Normal cpu bios temp

Depending on the mobo, I believe that reading is incorrect. Before I had windows installed on my pc, the CPU temp in my BIOS was 55C and after I got windows installed, I installed hwmonitor and the temp was ~30C idle which is much more realistic. My CPU is the i3 4160 and I too am using the stock cooler. Mobo is an ASRock H97 chipset.
 
Guys,

A single Analog Thermal Diode located in the center under the Cores measures "CPU" temperature, which is the overall temperature of the entire processor. The Analog value is converted to Digital (A to D) by the Super I/O (Input / Output) chip on the motherboard, then is calibrated to look-up tables coded into BIOS for each socket-compatible processor.

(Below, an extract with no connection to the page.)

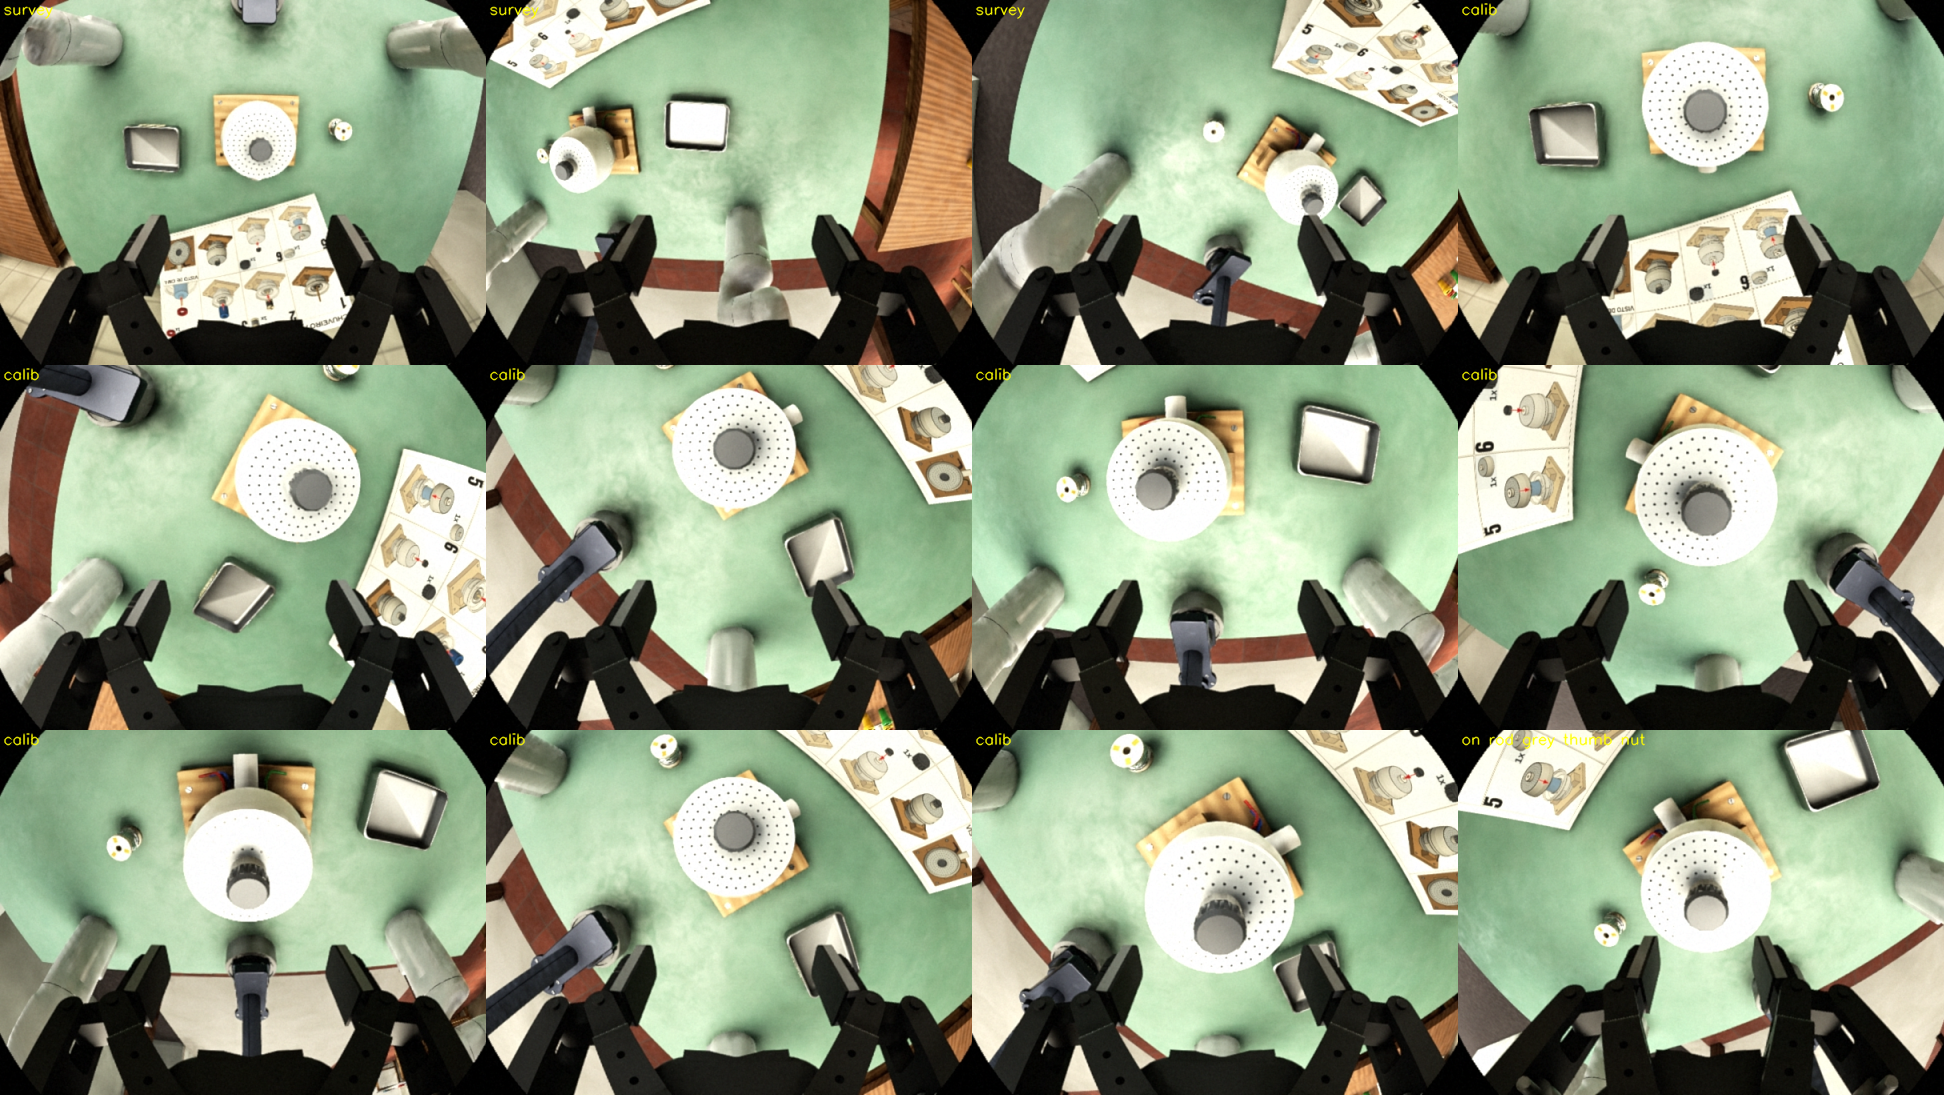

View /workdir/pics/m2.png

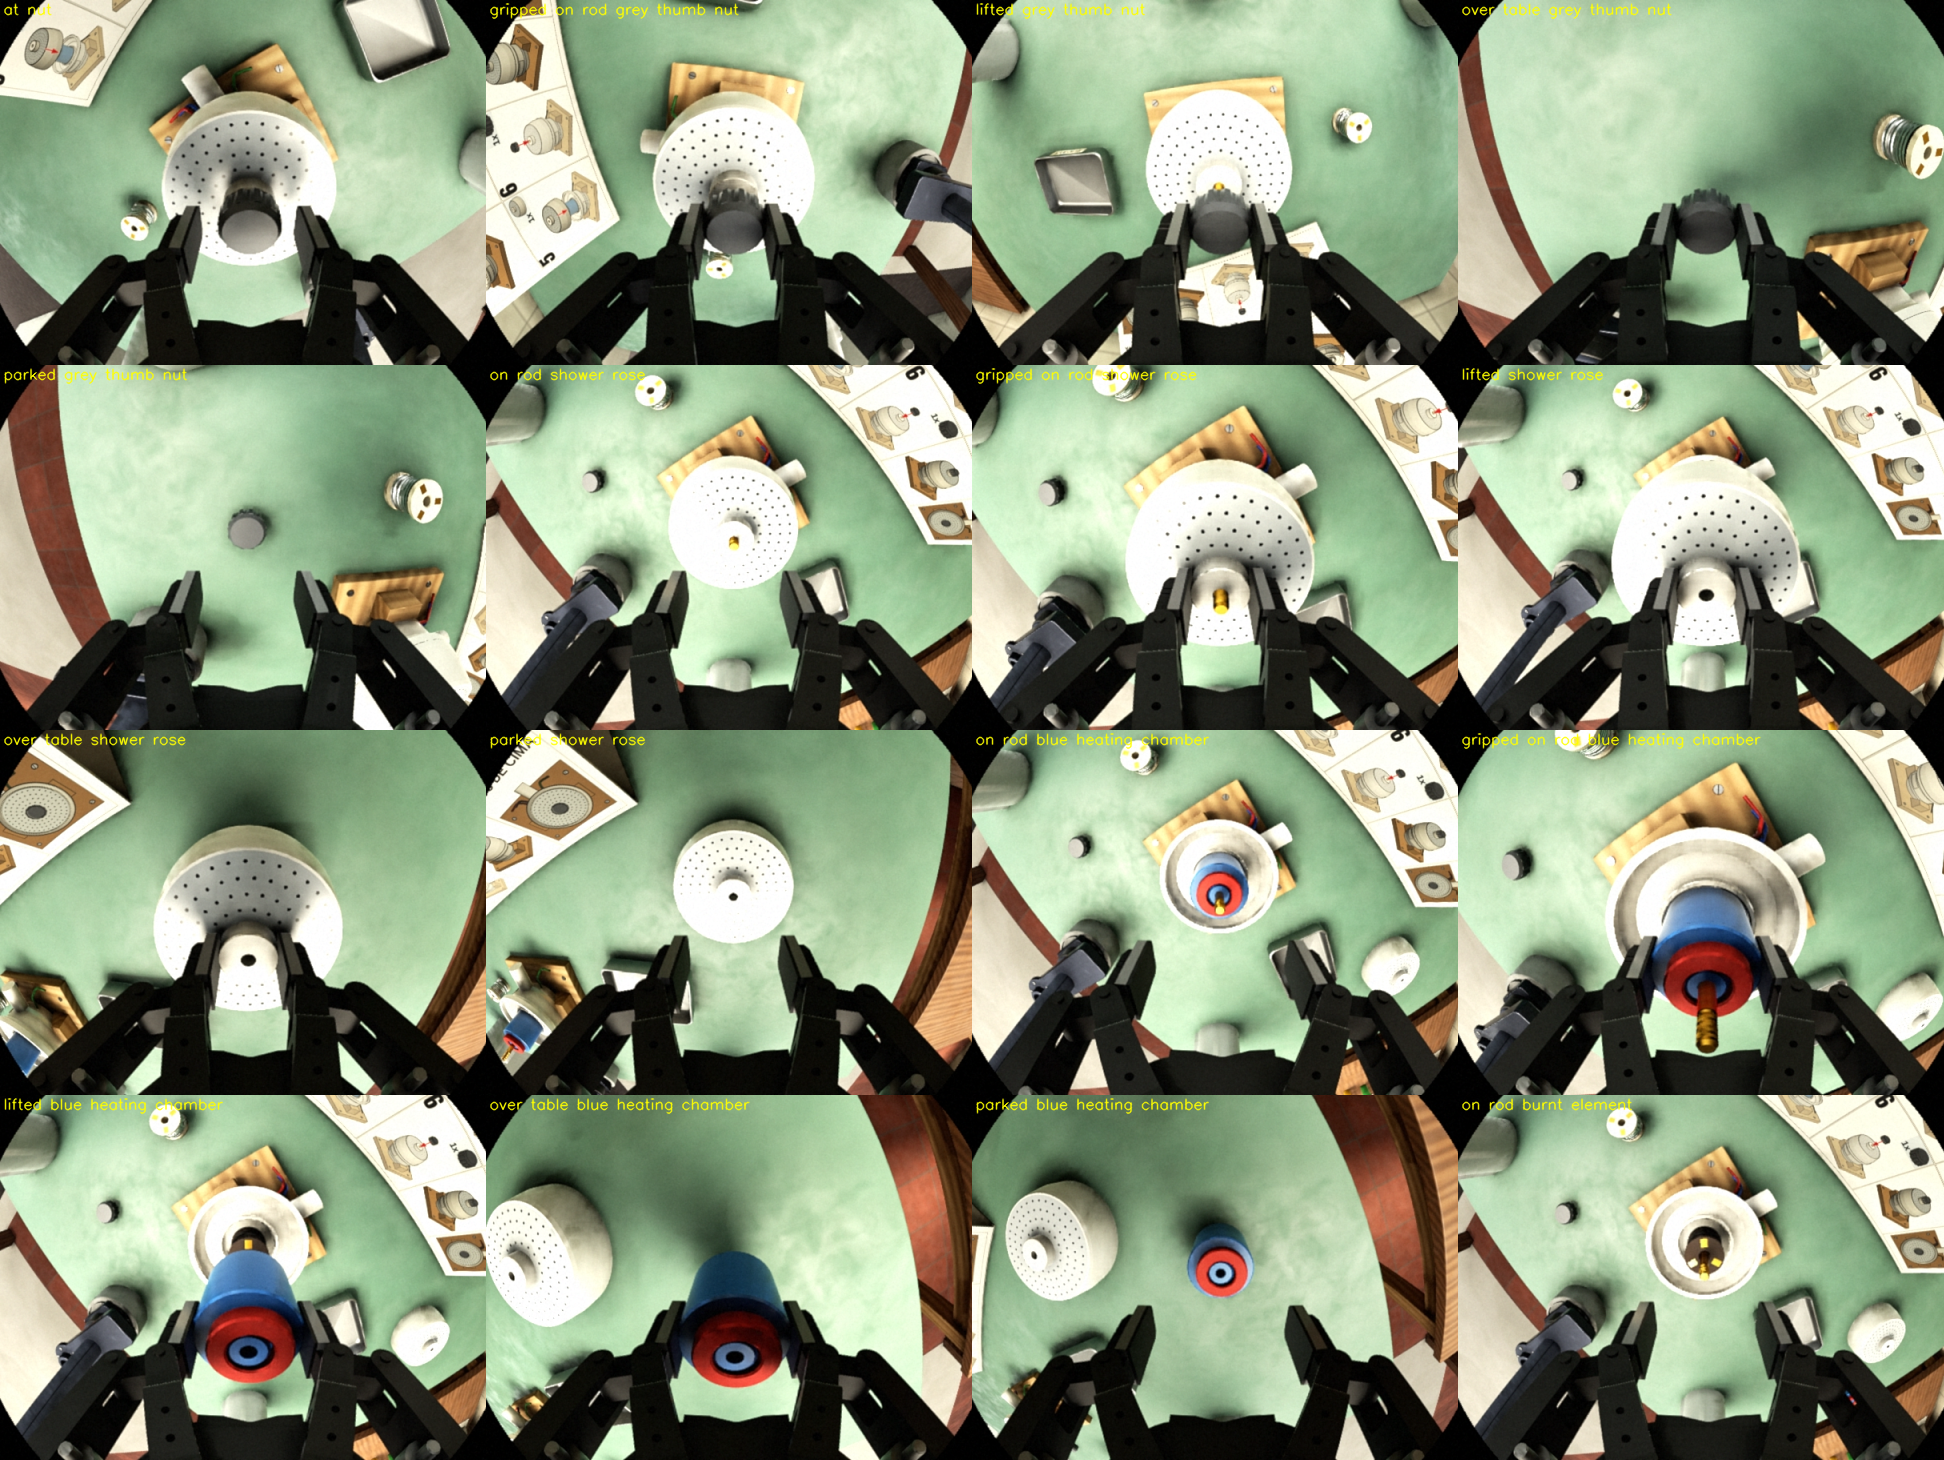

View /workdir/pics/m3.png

CPU temperature in BIOS is higher than in Windows at idle, because BIOS starts the processor at boot voltage to ensure that it can initialize under any conditions. The monitoring utilities provided by motherboard manufacturers on your Driver DVD reads CPU temperature. Thermal code can vary greatly between BIOS suppliers and version updates, and can be wrong by up to 30C. BIOS or CPU temperature may not be accurate.

You might want to give this Tom's Sticky a read: Intel Temperature Guide - http://www.tomshardware.com/forum/id-1800828/intel-temperature-guide.html

CT :sol:
 


thanks ill try that!!!!!! i was just wondering some people say that bios temps are very high coz the cpu is running at full load or something am i right? when i start at bios temps are at 31-33c then after a few minutes it rises upto 44-50c... so i guess in these temps are normal???
 
ccampy,

It's always a great idea to read the entire thread before you post. Did you happen to read this above?

" ... A single Analog Thermal Diode located in the center under the Cores measures "CPU" temperature, which is the overall temperature of the entire processor. The Analog value is converted to Digital (A to D) by the Super I/O (Input / Output) chip on the motherboard, then is calibrated to look-up tables coded into BIOS for each socket-compatible processor.

CPU temperature in BIOS is higher than in Windows at idle, because BIOS starts the processor at boot voltage to ensure that it can initialize under any conditions. The monitoring utilities provided by motherboard manufacturers on your Driver DVD reads CPU temperature. Thermal code can vary greatly between BIOS suppliers and version updates, and can be wrong by up to 30C. BIOS or CPU temperature may not be accurate.